Author: Arthur J. Gonzalez
Release Date: Feb 20/2013
Genre: YA-Science Fiction
Publisher: Fahrenheit Publishing
Page Count: 352
Acquired: Sent from Author
Read On: Apr 27-May 3/2013
Seventeen-year-old Gavin Hillstone is resigned to being miserable for the rest of his life. Left alone in the world after his parents died in a fire when he was four, he was placed in foster care, which for him meant ending up in an abusive home with an alcoholic adoptive father.
Gavin’s only escape is in taking and creating images. His camera is his refuge from the unending torture and isolation of daily life in his “family.”Until he learns by accident that he isn’t alone in the world after all. His father’s parents are still alive and living in Washington DC.
When he takes the plunge and travels 3,000 miles to find his grandparents, he learns that they—and he—are part of something much bigger, and more dangerous, than he could ever have imagined. Something that has always put his family at risk and that will now threaten his own life, while forever changing it.
He learns that he is one of the last descendants of a small group of Photo Travelers—people who can travel through time and space through images. But his initial excitement turns to fear, when he soon discovers that he and his grandparents are being pursued by the fierce remnants of a radical European Photo Traveler cult, the Peace Hunters. What Gavin has, they want!
His adventure will take him to past eras, like The Great Depression and the Salem Witch Trials. Gavin will have to discover who he really is and must make choices that spell the difference between life and death for himself, for the relatives he now knows and loves, and for the girl he will come to love.
For Gavin Hillstone, life will never be the same.
There are just books that your brain decides, straight away, based on premise alone, that it's going to absolutely love. The Photo Traveler had the correct amount, shape, and size of building blocks to create something truly spectacular and fresh, especially on my beloved topic of time-travel. Unfortunately, the pieces didn't quite fit together the way I wanted them to, and I was left with a lot questions and, sadly, disappointment.

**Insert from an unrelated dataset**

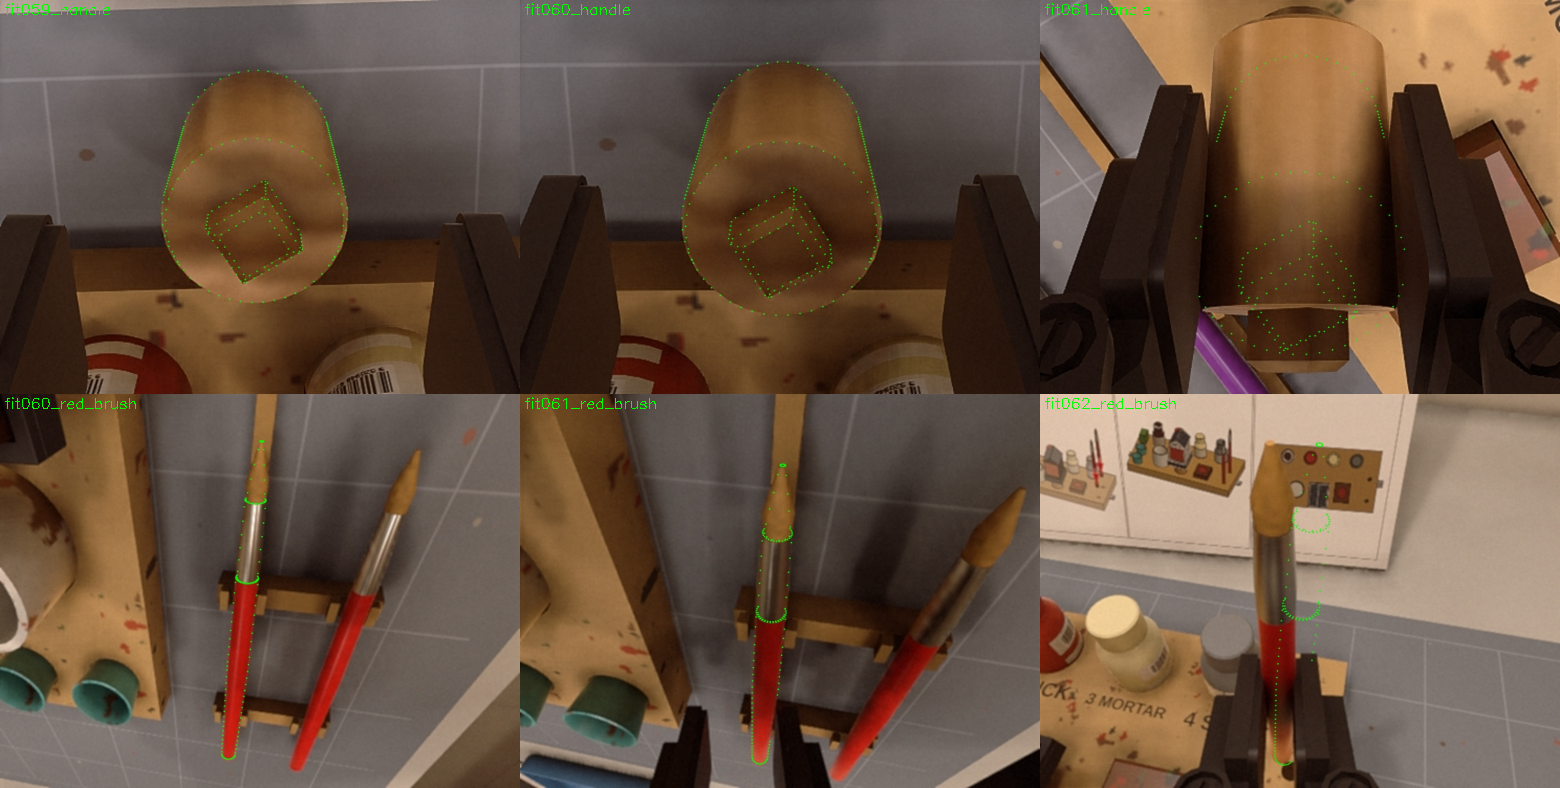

Gavin Hillstone was the epitome of teenage angst, but with good reason. Placed in foster care after his parents perished in a mysterious fire, Gavin was adopted by a loving family-at least they were at first. Following even more tragedy, Gavin is left with a broken home, and an even more broken state-of-mind. His adoptive father becomes a violent drunk, and his sister could care less for his existence. At this point, I began to wrap my sympathy around Gavin, and wanted nothing more than for him to find a way out of his troubled life, which he quickly does. By accident, he stumbles upon information that leads him to his biological grandparents, who then go on to reveal a genetic bomb of a secret: he possesses the ability to travel through time.
I completely FAN-GIRLED at Gavin's discovery. He could travel through time by holding a photo taken by an actual photographer, and reciting a rhyming line. BOOM! Fresh take on time-travel. It opened up SO many new possibilities, and easily became my new favourite method of choice. However, as I read on, I couldn't help but become distracted by the aspects of the The Photo Traveler that I didn't like. For one, Gavin came across as MUCH younger than 17. He constantly whined, and threw tantrums if he didn't understand something, or was frustrated by a situation. This fact wouldn't have bothered me as much, had it not been intermixed with details about him drinking at a club, or having sexual thoughts. His personality made it feel like he was WAY too young to be doing either of those things.
The writing was extremely quick-paced and involved some really entertaining scenes and dialogue. Though, it may have been a little too fast. The story felt rushed, and WAS rushed. Gavin entered into the dreaded realm of insta-love. The most "INSTA" I've come across yet. I'm talking HALF an hour here. I definitely could have used some slow growth there, or even an unrealistic explanation that had something to do with a past life, or a wiped memory..or..?
The characters in The Photo Traveler gave very little to relate to. They came off as shallow-their personalities skimmed over. This fact made it difficult to digest some of the twists that occurred near the conclusion. Moments that were clearly intended to cause shock, just sort of laid there, piled on top of the other, causing only confusion on my part.
Overall, The Photo Traveler was a good attempt, and honestly, had some truly memorable historical scenes-which has become super important to me in regards to time-travel books. I go into them expecting to learn something, and I did here. Unfortunately, it just didn't have what it takes to be mind-blasting. It needed that extra squeeze, the moments and characters crafted more intricately and carefully. The storyline checked and rechecked for plot holes and inconsistencies.
I'll definitely keep my fingers crossed for the sequel!